The Chicago Bulls are 2-0 in 2013.
It's hard to imagine a better possible start to the new year than the one we've gotten, especially after ending 2012 with an embarrassing home loss to the Charlotte Bobcats. Wins against the Orlando Magic — without Joakim Noah — and the Miami Heat, both on the road, have rekindled a feeling amongst Bulls fans that this team can still be a legitimate contender when Derrick Rose finally comes back.
Enter yours truly, your collective cold shower.
Let's remember a few things. Number one, for all the optimism coming from behind close doors, there is precisely zero guarantee that Rose will be at the level we've become accustomed to when he returns. ACL tears are typically considered 18-24 month injuries in that it can take a substantial amount of time for a player to get back to his previous level. Adrian Peterson, for all that he's accomplished, is the exception, not the rule. Granted, virtually anything Rose can contribute will be a substantial upgrade over Kirk Hinrich, but that's not the point.

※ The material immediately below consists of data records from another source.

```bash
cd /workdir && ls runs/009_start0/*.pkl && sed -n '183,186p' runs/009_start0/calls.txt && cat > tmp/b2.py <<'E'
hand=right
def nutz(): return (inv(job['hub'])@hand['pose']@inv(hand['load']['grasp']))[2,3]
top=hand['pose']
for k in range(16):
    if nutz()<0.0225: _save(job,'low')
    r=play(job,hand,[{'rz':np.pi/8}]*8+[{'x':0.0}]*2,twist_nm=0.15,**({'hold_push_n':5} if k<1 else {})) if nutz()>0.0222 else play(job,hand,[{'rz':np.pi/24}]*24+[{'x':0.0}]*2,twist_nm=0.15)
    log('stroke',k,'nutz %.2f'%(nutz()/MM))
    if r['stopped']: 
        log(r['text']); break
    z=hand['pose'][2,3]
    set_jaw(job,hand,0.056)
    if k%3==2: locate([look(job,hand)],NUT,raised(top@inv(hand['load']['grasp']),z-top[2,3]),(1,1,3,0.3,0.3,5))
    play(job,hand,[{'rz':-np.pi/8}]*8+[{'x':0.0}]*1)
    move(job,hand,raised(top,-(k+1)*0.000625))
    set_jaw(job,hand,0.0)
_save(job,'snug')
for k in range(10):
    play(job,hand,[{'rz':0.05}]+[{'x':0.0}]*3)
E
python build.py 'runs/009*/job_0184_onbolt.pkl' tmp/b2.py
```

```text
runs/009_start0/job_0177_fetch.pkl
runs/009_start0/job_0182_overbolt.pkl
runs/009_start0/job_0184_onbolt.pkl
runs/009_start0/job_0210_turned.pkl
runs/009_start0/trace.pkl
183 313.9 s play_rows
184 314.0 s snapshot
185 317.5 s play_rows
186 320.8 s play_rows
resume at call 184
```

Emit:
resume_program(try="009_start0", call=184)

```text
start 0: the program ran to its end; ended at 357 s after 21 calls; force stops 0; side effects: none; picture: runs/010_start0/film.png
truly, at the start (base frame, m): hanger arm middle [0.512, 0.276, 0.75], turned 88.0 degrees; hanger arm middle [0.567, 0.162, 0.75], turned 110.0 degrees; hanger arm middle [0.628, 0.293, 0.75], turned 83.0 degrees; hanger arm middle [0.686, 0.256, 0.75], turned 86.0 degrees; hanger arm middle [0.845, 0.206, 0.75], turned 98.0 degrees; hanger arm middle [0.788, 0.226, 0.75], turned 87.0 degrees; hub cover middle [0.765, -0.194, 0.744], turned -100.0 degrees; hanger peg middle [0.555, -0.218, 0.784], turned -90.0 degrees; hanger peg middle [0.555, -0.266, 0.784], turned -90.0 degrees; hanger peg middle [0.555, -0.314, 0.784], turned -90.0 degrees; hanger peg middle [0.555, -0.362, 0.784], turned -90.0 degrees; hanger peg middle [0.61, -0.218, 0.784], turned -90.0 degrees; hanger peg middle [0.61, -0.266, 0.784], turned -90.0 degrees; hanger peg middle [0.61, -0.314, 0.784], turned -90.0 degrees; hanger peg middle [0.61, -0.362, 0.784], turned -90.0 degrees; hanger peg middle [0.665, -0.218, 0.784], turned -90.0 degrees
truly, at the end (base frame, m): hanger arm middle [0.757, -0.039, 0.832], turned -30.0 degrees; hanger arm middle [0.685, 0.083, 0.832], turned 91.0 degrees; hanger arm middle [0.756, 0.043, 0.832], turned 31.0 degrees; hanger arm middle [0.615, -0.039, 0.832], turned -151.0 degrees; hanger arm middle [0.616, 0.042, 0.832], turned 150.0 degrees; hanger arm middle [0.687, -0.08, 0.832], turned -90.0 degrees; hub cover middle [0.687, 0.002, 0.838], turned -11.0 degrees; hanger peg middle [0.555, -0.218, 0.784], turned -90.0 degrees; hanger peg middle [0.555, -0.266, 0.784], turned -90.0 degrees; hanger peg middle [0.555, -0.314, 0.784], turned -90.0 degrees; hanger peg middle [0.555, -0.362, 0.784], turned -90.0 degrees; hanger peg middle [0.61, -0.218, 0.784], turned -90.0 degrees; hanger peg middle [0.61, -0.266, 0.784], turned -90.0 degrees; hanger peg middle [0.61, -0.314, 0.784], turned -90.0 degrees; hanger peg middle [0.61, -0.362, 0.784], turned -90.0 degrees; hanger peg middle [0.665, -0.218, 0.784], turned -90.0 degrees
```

Second, the last time the Bulls pulled off an upset on the road against an elite team in the East — December 21 against the New York Knicks — they followed it up by going 1-3 with the only win coming at home over a truly terrible Washington Wizards team. So let's not get ahead of ourselves.
Thirdly, the Heat, as good as they may be, are a great matchup for the Bulls. As the Bulls demonstrated, given the proper circumstances, the Heat can be beaten on the glass. Badly. The Knicks also have issues in that respect. Both of those teams like to play small, with LeBron James and Carmelo Anthony playing the four, respectively. The Bulls have elite rebounders and possess the ability to match up with such teams without compromising size for quickness. Joakim Noah and Taj Gibson are perfectly capable of handling perimeter players and big men alike, which gives Tom Thibodeau a huge edge in flexibility. He can go small, making Luol Deng the nominal power forward, or he can stay big and trust his players to play solid defense anyway while also destroying the other team on the glass. Absent those matchup advantages, the Bulls could be screwed. The Indiana Pacers and Atlanta Hawks have beaten the Bulls already this year because they have the size to bang with the Bulls inside and the Bulls don't have any kind of offensive firepower on the perimeter.
Which brings us back to Rose. Much of the optimism is centered on his return, and rightfully so. But a lot of people seem to think that he will return and magically be himself — or better, somehow — and lead the Bulls deep into the playoffs. And it could happen. But the matchups are going to have to fall perfectly, and don't forget they'd still have to beat whoever comes out of the West to win a title. Their forays into the Western Conference have gone very not-well. They're 4-8 against the West, with their only wins coming against the Sacramento Kings, Dallas Mavericks, Phoenix Suns and Minnesota Timberwolves, all of whom are at best fringe playoff teams. And three of those wins came at home.
I'm all for hope and optimism. Lord knows we need it. I would just prefer that we hold off, thus avoiding the crushing blow of disappointment if Rose isn't himself or the matchups don't fall just right. I'd rather be pleasantly surprised, given a choice.
I realize I haven't spent much time talking about the actual game in this piece, for which I apologize. But the Bulls have already beaten the Cavs in Cleveland twice, so you would think they wouldn't have much trouble tonight. But then again, you never know with this team.
Anyway, Good Carlos Boozer showed up in Florida, putting up a season high 31 points to go along with 11 rebounds in Orlando, then going for 27 on 12/17 shooting with 12 rebounds against the Heat. That is what the Bulls thought they were getting when they handed Boozer a 5 year, $75 million contract back in July 2010. If he shows up on a consistent basis, you can toss out everything I said earlier. And with Anderson Varejao out, if that Boozer shows up tonight, the Cavs don't have a chance, Kyrie Irving notwithstanding.